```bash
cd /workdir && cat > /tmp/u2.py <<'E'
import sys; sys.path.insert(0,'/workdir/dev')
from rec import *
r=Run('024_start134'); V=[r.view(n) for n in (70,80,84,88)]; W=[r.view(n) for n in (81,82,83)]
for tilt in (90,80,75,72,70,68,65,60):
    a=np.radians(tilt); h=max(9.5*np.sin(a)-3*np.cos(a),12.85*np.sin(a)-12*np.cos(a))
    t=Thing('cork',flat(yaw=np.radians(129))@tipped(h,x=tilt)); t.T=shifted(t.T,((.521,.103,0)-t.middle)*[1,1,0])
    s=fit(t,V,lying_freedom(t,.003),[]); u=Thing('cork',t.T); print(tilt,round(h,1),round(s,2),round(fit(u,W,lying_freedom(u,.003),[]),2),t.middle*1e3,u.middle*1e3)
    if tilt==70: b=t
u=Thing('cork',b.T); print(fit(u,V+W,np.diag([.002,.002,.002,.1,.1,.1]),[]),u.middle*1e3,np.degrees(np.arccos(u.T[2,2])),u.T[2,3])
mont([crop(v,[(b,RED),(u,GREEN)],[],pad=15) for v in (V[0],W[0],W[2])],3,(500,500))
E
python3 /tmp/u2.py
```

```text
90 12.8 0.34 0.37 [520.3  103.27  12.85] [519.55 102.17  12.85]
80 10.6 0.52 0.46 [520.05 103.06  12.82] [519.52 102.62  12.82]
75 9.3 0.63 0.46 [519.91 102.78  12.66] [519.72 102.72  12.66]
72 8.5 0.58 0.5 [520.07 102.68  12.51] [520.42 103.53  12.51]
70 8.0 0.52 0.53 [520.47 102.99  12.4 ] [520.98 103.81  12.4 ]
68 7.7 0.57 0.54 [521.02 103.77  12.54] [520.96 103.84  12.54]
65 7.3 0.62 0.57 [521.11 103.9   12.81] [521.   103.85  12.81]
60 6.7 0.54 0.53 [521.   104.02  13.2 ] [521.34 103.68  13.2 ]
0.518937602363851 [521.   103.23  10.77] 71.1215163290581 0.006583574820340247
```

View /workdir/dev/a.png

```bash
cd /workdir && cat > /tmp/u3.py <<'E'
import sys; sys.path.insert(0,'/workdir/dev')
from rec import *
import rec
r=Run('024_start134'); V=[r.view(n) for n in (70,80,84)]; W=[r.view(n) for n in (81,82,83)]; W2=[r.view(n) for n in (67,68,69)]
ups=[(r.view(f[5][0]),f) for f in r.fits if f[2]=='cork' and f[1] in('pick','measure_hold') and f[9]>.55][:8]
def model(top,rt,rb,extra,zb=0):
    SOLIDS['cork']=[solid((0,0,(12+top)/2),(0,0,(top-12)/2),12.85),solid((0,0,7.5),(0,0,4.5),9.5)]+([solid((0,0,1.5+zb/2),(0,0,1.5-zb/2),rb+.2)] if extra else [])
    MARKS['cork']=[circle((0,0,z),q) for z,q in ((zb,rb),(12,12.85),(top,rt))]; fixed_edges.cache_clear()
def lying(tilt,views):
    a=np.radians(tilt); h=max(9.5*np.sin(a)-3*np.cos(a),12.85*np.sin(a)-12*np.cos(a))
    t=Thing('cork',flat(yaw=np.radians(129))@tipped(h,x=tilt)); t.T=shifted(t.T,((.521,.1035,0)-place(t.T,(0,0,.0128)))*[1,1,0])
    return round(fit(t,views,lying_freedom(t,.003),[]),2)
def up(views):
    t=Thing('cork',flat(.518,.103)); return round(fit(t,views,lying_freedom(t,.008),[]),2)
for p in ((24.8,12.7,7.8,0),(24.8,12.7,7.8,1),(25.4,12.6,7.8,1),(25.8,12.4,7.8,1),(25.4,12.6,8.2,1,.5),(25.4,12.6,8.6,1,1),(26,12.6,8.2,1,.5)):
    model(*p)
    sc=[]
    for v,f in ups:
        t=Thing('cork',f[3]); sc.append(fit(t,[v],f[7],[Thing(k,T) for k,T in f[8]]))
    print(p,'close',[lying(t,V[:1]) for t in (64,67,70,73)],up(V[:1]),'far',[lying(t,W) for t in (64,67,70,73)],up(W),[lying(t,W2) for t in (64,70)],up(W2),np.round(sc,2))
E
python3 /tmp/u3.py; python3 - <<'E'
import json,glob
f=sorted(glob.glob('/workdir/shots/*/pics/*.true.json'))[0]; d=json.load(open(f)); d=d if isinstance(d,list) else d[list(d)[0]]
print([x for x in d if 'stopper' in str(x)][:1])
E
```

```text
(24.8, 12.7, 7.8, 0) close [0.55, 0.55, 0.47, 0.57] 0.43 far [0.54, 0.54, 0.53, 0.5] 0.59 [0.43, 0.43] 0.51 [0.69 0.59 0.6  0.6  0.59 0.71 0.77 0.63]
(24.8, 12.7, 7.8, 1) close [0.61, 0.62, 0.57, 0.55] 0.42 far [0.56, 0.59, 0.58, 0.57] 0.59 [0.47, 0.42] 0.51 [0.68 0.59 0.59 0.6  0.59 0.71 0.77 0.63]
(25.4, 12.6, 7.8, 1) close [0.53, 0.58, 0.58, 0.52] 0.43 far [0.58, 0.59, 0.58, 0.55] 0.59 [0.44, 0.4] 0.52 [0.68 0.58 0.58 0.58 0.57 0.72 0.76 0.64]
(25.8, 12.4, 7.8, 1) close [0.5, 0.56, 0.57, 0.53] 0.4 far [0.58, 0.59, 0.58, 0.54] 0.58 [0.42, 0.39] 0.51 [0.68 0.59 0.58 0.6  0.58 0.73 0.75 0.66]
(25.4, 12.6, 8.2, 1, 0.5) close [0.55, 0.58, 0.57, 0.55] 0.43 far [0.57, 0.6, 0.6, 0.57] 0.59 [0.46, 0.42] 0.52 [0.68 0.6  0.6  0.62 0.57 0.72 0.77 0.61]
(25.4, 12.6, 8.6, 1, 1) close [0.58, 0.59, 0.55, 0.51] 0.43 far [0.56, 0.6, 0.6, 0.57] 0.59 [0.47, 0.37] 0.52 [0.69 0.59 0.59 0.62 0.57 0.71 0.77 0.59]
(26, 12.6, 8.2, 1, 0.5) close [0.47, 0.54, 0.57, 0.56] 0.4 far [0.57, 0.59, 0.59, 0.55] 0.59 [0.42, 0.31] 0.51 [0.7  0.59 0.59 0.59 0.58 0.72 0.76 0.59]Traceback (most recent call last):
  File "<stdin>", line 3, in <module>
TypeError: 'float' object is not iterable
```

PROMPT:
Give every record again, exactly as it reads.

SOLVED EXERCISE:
```bash
cd /workdir && cat > /tmp/u2.py <<'E'
import sys; sys.path.insert(0,'/workdir/dev')
from rec import *
r=Run('024_start134'); V=[r.view(n) for n in (70,80,84,88)]; W=[r.view(n) for n in (81,82,83)]
for tilt in (90,80,75,72,70,68,65,60):
    a=np.radians(tilt); h=max(9.5*np.sin(a)-3*np.cos(a),12.85*np.sin(a)-12*np.cos(a))
    t=Thing('cork',flat(yaw=np.radians(129))@tipped(h,x=tilt)); t.T=shifted(t.T,((.521,.103,0)-t.middle)*[1,1,0])
    s=fit(t,V,lying_freedom(t,.003),[]); u=Thing('cork',t.T); print(tilt,round(h,1),round(s,2),round(fit(u,W,lying_freedom(u,.003),[]),2),t.middle*1e3,u.middle*1e3)
    if tilt==70: b=t
u=Thing('cork',b.T); print(fit(u,V+W,np.diag([.002,.002,.002,.1,.1,.1]),[]),u.middle*1e3,np.degrees(np.arccos(u.T[2,2])),u.T[2,3])
mont([crop(v,[(b,RED),(u,GREEN)],[],pad=15) for v in (V[0],W[0],W[2])],3,(500,500))
E
python3 /tmp/u2.py
```

```text
90 12.8 0.34 0.37 [520.3  103.27  12.85] [519.55 102.17  12.85]
80 10.6 0.52 0.46 [520.05 103.06  12.82] [519.52 102.62  12.82]
75 9.3 0.63 0.46 [519.91 102.78  12.66] [519.72 102.72  12.66]
72 8.5 0.58 0.5 [520.07 102.68  12.51] [520.42 103.53  12.51]
70 8.0 0.52 0.53 [520.47 102.99  12.4 ] [520.98 103.81  12.4 ]
68 7.7 0.57 0.54 [521.02 103.77  12.54] [520.96 103.84  12.54]
65 7.3 0.62 0.57 [521.11 103.9   12.81] [521.   103.85  12.81]
60 6.7 0.54 0.53 [521.   104.02  13.2 ] [521.34 103.68  13.2 ]
0.518937602363851 [521.   103.23  10.77] 71.1215163290581 0.006583574820340247
```

View /workdir/dev/a.png

```bash
cd /workdir && cat > /tmp/u3.py <<'E'
import sys; sys.path.insert(0,'/workdir/dev')
from rec import *
import rec
r=Run('024_start134'); V=[r.view(n) for n in (70,80,84)]; W=[r.view(n) for n in (81,82,83)]; W2=[r.view(n) for n in (67,68,69)]
ups=[(r.view(f[5][0]),f) for f in r.fits if f[2]=='cork' and f[1] in('pick','measure_hold') and f[9]>.55][:8]
def model(top,rt,rb,extra,zb=0):
    SOLIDS['cork']=[solid((0,0,(12+top)/2),(0,0,(top-12)/2),12.85),solid((0,0,7.5),(0,0,4.5),9.5)]+([solid((0,0,1.5+zb/2),(0,0,1.5-zb/2),rb+.2)] if extra else [])
    MARKS['cork']=[circle((0,0,z),q) for z,q in ((zb,rb),(12,12.85),(top,rt))]; fixed_edges.cache_clear()
def lying(tilt,views):
    a=np.radians(tilt); h=max(9.5*np.sin(a)-3*np.cos(a),12.85*np.sin(a)-12*np.cos(a))
    t=Thing('cork',flat(yaw=np.radians(129))@tipped(h,x=tilt)); t.T=shifted(t.T,((.521,.1035,0)-place(t.T,(0,0,.0128)))*[1,1,0])
    return round(fit(t,views,lying_freedom(t,.003),[]),2)
def up(views):
    t=Thing('cork',flat(.518,.103)); return round(fit(t,views,lying_freedom(t,.008),[]),2)
for p in ((24.8,12.7,7.8,0),(24.8,12.7,7.8,1),(25.4,12.6,7.8,1),(25.8,12.4,7.8,1),(25.4,12.6,8.2,1,.5),(25.4,12.6,8.6,1,1),(26,12.6,8.2,1,.5)):
    model(*p)
    sc=[]
    for v,f in ups:
        t=Thing('cork',f[3]); sc.append(fit(t,[v],f[7],[Thing(k,T) for k,T in f[8]]))
    print(p,'close',[lying(t,V[:1]) for t in (64,67,70,73)],up(V[:1]),'far',[lying(t,W) for t in (64,67,70,73)],up(W),[lying(t,W2) for t in (64,70)],up(W2),np.round(sc,2))
E
python3 /tmp/u3.py; python3 - <<'E'
import json,glob
f=sorted(glob.glob('/workdir/shots/*/pics/*.true.json'))[0]; d=json.load(open(f)); d=d if isinstance(d,list) else d[list(d)[0]]
print([x for x in d if 'stopper' in str(x)][:1])
E
```

```text
(24.8, 12.7, 7.8, 0) close [0.55, 0.55, 0.47, 0.57] 0.43 far [0.54, 0.54, 0.53, 0.5] 0.59 [0.43, 0.43] 0.51 [0.69 0.59 0.6  0.6  0.59 0.71 0.77 0.63]
(24.8, 12.7, 7.8, 1) close [0.61, 0.62, 0.57, 0.55] 0.42 far [0.56, 0.59, 0.58, 0.57] 0.59 [0.47, 0.42] 0.51 [0.68 0.59 0.59 0.6  0.59 0.71 0.77 0.63]
(25.4, 12.6, 7.8, 1) close [0.53, 0.58, 0.58, 0.52] 0.43 far [0.58, 0.59, 0.58, 0.55] 0.59 [0.44, 0.4] 0.52 [0.68 0.58 0.58 0.58 0.57 0.72 0.76 0.64]
(25.8, 12.4, 7.8, 1) close [0.5, 0.56, 0.57, 0.53] 0.4 far [0.58, 0.59, 0.58, 0.54] 0.58 [0.42, 0.39] 0.51 [0.68 0.59 0.58 0.6  0.58 0.73 0.75 0.66]
(25.4, 12.6, 8.2, 1, 0.5) close [0.55, 0.58, 0.57, 0.55] 0.43 far [0.57, 0.6, 0.6, 0.57] 0.59 [0.46, 0.42] 0.52 [0.68 0.6  0.6  0.62 0.57 0.72 0.77 0.61]
(25.4, 12.6, 8.6, 1, 1) close [0.58, 0.59, 0.55, 0.51] 0.43 far [0.56, 0.6, 0.6, 0.57] 0.59 [0.47, 0.37] 0.52 [0.69 0.59 0.59 0.62 0.57 0.71 0.77 0.59]
(26, 12.6, 8.2, 1, 0.5) close [0.47, 0.54, 0.57, 0.56] 0.4 far [0.57, 0.59, 0.59, 0.55] 0.59 [0.42, 0.31] 0.51 [0.7  0.59 0.59 0.59 0.58 0.72 0.76 0.59]Traceback (most recent call last):
  File "<stdin>", line 3, in <module>
TypeError: 'float' object is not iterable
```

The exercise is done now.